Weekly options have been the topic of several MoneyShow.com articles over the past month. Despite this topic being the trendy subject and in the forefront of many discussions, it is helpful to recognize the functional flexibility this dramatically shortened lifespan brings to a variety of strategies.
As an example, consider the case of a frequently traded spread vehicle, the butterfly option trade. For those first encountering this strategy, it is helpful to briefly consider its components. It is constructed by establishing both a credit and a debit spread sharing a central strike price. It can be constructed in either all puts or all calls.
Butterflies can be designed to be either a non-directional or directional trade strategy. Functional characteristics include: negative Vega, variable Delta, and accelerating Gamma and Theta during its life span.
See related: Know Your Option “Greeks”
In the case of the long standing monthly duration option cycles, which had heretofore been available, these characteristics developed over weeks to months and reached their final expression during the week of option expiration.

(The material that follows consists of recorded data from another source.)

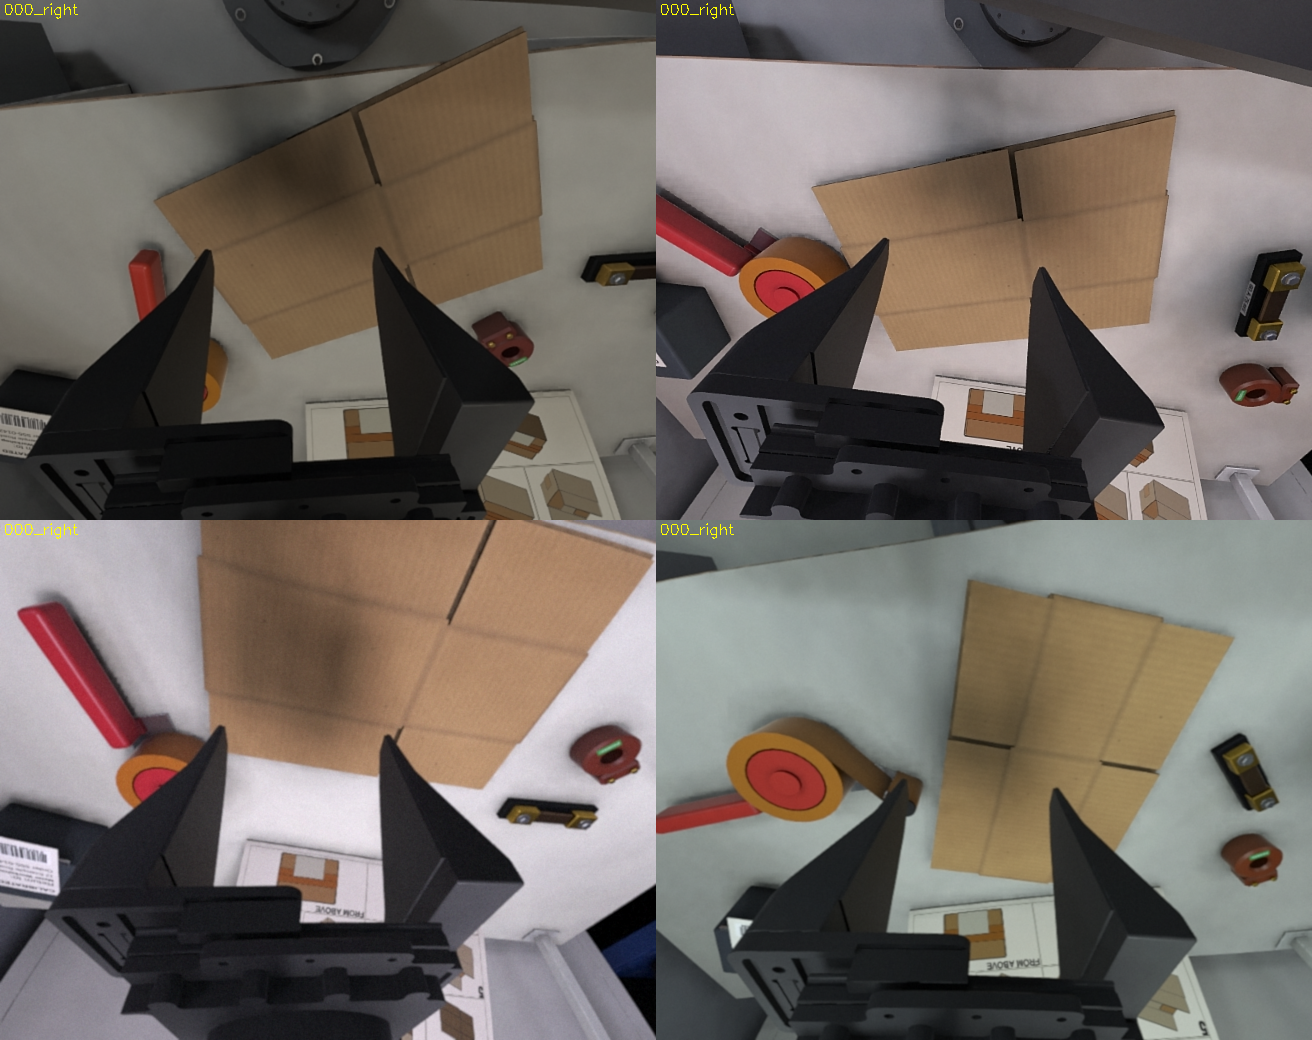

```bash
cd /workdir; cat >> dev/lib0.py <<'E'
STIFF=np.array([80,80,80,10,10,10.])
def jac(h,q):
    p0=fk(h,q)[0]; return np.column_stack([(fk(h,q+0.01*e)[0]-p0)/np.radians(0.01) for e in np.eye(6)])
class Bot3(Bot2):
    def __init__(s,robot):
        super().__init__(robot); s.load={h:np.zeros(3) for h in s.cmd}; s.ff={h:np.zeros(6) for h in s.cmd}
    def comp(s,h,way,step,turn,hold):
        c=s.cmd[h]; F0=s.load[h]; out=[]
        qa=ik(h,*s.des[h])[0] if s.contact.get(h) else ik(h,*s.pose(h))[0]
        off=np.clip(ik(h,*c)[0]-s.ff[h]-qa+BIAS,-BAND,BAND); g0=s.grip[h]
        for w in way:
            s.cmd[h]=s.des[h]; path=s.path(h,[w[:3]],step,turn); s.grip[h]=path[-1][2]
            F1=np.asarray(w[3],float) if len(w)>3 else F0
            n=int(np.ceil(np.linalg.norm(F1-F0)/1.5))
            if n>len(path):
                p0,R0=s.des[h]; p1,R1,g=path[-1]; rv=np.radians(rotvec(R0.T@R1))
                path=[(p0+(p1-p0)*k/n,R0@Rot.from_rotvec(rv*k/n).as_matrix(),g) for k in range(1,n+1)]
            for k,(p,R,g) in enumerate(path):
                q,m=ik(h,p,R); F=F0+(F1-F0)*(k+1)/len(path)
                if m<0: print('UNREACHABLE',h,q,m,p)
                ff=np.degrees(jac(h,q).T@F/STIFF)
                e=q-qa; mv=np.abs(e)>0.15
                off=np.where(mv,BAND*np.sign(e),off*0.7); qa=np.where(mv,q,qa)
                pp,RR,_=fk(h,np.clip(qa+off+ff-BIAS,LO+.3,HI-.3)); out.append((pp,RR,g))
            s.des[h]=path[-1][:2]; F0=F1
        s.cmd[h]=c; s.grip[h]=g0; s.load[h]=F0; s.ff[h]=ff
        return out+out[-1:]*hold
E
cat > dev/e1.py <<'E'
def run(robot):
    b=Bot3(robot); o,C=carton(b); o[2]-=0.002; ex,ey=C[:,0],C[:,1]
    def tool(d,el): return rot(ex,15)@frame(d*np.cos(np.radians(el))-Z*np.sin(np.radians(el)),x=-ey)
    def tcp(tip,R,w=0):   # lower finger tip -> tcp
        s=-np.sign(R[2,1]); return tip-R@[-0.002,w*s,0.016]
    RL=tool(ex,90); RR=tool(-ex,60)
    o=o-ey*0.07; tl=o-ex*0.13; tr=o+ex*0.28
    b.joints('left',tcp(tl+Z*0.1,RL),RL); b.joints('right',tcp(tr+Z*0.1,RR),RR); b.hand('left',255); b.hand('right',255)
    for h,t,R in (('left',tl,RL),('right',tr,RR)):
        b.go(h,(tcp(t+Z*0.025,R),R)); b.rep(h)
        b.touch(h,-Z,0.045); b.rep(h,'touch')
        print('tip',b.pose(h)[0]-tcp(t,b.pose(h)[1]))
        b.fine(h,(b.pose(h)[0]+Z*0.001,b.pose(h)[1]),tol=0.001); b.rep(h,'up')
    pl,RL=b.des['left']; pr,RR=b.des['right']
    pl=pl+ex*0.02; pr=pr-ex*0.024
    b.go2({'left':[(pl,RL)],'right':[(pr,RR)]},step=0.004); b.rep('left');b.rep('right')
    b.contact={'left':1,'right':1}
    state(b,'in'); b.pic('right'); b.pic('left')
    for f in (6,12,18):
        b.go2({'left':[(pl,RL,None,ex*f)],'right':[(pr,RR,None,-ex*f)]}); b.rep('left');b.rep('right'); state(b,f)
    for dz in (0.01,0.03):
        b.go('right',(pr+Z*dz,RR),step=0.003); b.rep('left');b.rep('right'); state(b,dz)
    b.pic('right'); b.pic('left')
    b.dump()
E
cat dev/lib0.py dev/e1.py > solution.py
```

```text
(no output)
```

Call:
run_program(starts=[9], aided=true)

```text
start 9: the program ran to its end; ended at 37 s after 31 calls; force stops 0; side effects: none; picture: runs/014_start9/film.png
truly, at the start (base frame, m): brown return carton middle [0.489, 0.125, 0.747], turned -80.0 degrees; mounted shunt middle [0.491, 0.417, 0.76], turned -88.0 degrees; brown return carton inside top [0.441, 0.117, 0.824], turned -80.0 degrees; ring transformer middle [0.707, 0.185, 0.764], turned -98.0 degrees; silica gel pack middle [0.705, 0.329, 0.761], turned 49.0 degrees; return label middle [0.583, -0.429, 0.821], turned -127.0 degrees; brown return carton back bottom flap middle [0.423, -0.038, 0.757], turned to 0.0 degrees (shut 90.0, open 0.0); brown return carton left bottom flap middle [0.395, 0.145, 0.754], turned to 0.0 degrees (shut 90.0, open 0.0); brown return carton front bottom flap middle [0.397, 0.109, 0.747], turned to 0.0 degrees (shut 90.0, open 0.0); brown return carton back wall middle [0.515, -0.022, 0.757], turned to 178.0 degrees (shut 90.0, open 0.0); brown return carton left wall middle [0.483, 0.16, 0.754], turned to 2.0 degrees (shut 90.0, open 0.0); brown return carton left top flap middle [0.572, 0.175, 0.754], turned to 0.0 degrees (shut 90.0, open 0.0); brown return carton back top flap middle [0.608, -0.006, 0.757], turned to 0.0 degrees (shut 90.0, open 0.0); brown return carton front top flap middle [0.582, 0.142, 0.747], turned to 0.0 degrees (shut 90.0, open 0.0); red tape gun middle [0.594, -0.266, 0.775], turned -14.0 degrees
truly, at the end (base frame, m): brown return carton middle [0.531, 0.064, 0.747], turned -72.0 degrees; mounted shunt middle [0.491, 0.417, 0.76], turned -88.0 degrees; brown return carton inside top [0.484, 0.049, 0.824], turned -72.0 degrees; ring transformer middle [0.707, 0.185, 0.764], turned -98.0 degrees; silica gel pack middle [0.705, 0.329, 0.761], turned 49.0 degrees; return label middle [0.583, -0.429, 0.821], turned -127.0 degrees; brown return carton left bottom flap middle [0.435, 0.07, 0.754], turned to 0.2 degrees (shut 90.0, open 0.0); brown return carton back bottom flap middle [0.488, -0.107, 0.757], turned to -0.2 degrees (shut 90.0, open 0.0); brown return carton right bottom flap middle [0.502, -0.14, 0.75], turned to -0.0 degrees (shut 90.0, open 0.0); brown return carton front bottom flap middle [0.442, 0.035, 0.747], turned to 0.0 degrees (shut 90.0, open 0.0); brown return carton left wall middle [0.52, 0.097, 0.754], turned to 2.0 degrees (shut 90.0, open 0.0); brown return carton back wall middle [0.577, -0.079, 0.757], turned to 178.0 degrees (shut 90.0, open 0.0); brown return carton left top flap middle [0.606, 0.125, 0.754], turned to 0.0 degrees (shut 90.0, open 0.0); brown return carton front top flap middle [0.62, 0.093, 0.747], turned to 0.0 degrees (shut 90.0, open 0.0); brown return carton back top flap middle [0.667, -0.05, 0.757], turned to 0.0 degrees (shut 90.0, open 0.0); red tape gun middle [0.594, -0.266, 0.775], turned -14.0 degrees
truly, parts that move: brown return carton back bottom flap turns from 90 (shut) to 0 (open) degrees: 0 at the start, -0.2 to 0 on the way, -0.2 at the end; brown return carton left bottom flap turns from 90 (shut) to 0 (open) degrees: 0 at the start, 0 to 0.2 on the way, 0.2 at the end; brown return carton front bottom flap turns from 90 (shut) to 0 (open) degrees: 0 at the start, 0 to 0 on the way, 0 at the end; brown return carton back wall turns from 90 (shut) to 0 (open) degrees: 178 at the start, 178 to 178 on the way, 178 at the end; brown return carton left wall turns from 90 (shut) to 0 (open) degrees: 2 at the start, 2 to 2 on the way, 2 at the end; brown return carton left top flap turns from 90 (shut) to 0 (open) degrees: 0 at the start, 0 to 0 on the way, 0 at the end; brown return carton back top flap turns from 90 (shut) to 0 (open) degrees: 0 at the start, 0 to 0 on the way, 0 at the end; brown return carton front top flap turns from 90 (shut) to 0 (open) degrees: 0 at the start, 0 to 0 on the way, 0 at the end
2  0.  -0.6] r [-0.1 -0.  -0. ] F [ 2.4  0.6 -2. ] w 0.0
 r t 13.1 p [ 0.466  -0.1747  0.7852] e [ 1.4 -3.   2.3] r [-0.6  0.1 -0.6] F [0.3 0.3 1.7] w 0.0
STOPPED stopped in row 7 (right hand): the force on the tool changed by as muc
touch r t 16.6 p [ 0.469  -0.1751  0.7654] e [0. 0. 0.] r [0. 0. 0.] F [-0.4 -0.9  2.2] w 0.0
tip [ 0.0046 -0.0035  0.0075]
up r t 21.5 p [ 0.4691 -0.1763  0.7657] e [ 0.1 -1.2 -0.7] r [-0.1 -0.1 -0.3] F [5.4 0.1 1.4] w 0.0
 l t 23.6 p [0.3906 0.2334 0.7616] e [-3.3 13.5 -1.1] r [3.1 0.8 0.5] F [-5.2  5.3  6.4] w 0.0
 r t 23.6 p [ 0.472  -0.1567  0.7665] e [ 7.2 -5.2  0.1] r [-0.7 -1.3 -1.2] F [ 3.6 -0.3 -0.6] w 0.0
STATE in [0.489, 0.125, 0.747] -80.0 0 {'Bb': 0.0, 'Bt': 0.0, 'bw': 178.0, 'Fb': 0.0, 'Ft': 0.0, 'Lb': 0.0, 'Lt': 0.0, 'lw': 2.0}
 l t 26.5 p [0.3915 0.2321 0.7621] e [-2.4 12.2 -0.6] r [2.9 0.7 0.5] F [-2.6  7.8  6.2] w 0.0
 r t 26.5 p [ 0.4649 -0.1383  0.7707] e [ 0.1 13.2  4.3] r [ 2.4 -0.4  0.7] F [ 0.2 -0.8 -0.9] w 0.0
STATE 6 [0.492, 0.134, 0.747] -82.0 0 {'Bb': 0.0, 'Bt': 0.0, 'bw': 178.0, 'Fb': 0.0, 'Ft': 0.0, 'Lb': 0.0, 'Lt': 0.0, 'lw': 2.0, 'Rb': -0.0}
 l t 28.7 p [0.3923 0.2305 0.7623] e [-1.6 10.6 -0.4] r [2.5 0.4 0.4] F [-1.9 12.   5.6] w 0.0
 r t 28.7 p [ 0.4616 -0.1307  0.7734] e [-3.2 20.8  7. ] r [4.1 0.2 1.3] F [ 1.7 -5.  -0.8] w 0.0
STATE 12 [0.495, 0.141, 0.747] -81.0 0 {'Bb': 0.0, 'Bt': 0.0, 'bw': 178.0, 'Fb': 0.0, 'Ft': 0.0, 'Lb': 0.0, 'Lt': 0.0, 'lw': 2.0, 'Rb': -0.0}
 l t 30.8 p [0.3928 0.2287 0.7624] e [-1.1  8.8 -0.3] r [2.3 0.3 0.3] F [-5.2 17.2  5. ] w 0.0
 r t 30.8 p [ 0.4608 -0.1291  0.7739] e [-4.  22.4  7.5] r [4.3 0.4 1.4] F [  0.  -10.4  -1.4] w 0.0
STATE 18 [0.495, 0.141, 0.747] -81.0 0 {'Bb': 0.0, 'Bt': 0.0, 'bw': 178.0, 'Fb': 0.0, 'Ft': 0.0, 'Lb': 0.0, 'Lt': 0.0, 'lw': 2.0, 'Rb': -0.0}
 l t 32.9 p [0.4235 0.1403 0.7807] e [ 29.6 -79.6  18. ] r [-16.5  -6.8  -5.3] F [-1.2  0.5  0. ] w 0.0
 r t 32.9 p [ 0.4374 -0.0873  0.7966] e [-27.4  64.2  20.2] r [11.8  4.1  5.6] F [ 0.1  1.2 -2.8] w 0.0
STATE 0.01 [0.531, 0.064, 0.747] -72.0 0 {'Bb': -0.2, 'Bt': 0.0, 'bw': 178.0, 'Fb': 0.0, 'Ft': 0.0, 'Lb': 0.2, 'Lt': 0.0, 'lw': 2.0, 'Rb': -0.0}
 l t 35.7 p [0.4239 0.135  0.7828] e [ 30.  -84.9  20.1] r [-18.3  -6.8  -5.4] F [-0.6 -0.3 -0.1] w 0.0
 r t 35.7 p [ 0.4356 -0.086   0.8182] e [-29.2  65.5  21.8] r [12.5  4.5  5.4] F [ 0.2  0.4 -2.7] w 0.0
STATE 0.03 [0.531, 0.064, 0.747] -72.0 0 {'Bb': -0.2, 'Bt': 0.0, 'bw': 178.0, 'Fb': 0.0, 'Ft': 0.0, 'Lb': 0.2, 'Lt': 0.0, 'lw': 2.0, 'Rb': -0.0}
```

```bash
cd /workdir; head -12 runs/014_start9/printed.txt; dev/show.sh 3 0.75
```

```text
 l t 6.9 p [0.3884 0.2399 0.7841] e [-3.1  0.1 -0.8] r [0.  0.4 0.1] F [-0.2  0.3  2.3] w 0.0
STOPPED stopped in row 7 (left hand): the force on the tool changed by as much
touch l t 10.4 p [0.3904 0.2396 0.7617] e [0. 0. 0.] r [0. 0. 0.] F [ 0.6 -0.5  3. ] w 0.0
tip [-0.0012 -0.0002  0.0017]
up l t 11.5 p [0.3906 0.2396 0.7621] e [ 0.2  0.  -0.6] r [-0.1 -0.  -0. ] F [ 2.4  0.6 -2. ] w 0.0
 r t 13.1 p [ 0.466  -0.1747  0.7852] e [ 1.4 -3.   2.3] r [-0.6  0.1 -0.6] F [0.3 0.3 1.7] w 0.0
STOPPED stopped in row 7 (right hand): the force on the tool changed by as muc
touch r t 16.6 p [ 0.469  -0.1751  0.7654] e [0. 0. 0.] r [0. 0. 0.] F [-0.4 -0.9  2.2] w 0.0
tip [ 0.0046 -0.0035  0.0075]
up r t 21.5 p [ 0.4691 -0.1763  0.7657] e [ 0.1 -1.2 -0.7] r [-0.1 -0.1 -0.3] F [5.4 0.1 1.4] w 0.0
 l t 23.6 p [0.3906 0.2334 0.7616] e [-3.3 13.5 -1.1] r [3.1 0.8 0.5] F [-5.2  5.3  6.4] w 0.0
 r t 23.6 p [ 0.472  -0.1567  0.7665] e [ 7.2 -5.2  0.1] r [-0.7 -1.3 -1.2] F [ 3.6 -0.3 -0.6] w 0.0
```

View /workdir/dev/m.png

These functional characteristics have limited the utility of butterflies over brief duration moves occurring early in the options cycle. Many butterfly traders have had the experience of correctly predicting price action early in the cycle only to have the butterfly deliver little, if any, profit.
The short, nine-day duration of the weekly options has dramatically accelerated the pace of butterfly trading as the changes begin to occur literally over the extent of a few hours. As such, it is possible to gain the advantage of this trade structure over brief directional moves or in the case of non-directional traders to have market exposure for shorter periods of time.